По этой причине в иудаизме строго-настрого запрещено именовать Бога. Всякое имя — установление рамок, за которыми именуемое заканчивается. Уловленная бесконечность не является бесконечностью. Отсюда использование вместо конкретного слова «Бог» отвлеченного термина «Господин». 

Богу запрещено приписывать какие-либо качества, кроме предельных абстракций — всемогущество, всезнание и прочее. Бог не может быть ничем ограничен. Заявлять Бога добрым или злым — ограничивать его. Он за рамками человеческих понятий добра и зла. Как говорил Мартин Лютер: «Бог спасает нас без нашей заслуги и обвиняет без вины».

До VII века до н.э. на все онтологические вопросы отвечали через привлечение Бога. Ни на один предельный вопрос не предполагалось иного ответа, кроме религиозного. Откуда все появилось? От Бога. Как все появилось? Бог создал. Ну и так далее…

Первую известную в истории человечества попытку найти ответы на онтологические вопросы вне религиозного контекста предпринимает Фалес Милетский (Греция, VII-VI век до н.э.). Не прибегая к религиозным понятиям, он ищет рациональный ответ на вопрос: откуда все появилось и что есть первопричина существования.

Фалес был образованнейший человек своего времени. Он много путешествовал по миру в поисках знаний. Был знаком с мировоззрением Греции, Вавилона, Египта, Индии, Сирии. Но все они его не устраивали. Их точкой отсчета были те или иные мифические элементы, которые нужно было принимать на веру. Он же хотел понимать, а не верить.

На этом основании его считают основателем современной науки, научного атеизма и родоначальником европейской философии. Он основал милетскую школу, учившую, что первопричина есть вода. Эта идея получила широкое распространение в Древней Греции. Так как Римская империя, в состав которой входила Иудея, находилась под эллинским влиянием, через семь веков эта мысль найдет отражение в словах апостола Петра: «Вначале словом Божиим небеса и земля составлены из воды и водою» (2 Пет. 3, 5).

Если я правильно понимаю Фалеса (а не приписываю ему то, чего он не имел в виду), когда он вопрошал, откуда появилось ВСЁ существующее, он понимал под ВСЁ не только известный нам земной мир, но вообще все существующее, включая божественный мир и его обитателей — самих богов. Если это так, тогда масштаб его вопроса зашкаливает. Подчеркиваю, зашкаливает не его ответ на вопрос, а масштаб вопроса.

Никто до Фалеса не выходил на такой масштаб. Предельным был вопрос: откуда взялся видимый мир — земля и небо. Национальные и культурные особенности на местах давали многообразные ответы.

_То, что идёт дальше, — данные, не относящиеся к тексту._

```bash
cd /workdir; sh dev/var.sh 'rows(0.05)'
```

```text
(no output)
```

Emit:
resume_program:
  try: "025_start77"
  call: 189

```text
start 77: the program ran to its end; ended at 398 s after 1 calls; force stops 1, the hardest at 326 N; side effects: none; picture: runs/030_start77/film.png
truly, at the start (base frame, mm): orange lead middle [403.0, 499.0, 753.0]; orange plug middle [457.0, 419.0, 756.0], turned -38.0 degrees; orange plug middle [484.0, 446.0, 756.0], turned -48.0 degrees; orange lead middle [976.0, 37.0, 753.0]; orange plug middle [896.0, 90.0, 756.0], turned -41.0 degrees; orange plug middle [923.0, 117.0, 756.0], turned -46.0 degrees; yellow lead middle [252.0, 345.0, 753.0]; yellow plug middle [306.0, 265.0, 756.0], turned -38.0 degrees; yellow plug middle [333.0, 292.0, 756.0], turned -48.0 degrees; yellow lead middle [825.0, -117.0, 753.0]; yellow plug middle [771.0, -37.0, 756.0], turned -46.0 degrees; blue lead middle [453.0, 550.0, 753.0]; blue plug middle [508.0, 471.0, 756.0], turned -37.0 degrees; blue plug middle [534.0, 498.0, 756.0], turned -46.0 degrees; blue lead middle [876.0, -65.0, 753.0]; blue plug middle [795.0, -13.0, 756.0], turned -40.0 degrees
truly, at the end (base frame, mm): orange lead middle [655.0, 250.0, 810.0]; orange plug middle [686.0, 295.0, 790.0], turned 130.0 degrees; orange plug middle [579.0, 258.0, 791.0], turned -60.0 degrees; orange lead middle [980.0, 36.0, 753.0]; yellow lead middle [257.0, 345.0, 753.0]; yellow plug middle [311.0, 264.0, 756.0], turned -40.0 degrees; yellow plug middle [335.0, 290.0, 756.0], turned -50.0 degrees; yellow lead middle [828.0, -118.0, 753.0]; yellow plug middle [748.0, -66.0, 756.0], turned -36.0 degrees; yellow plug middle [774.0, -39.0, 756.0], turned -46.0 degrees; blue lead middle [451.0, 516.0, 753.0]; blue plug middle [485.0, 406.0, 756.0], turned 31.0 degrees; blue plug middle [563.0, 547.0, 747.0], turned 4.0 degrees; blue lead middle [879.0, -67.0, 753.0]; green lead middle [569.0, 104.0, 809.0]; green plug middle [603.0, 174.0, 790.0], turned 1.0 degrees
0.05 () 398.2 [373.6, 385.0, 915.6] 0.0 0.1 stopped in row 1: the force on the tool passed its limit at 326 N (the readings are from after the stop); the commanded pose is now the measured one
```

Но если опустить бантики, все они лежали в рамках: мир сотворили боги. Фалес же поставил вопрос: откуда произошло все, в том числе и боги.

Данный им ответ на свой ответ не заслуживает внимания. С моей точки зрения, своим ответом, что первоначалом является вода, он показал ограниченность мышления, и потому никуда не продвинулся в своем начинании. Но как говорил Ницше, велик, кто дал направление — он направил мысль на поиск первопричины самого существования.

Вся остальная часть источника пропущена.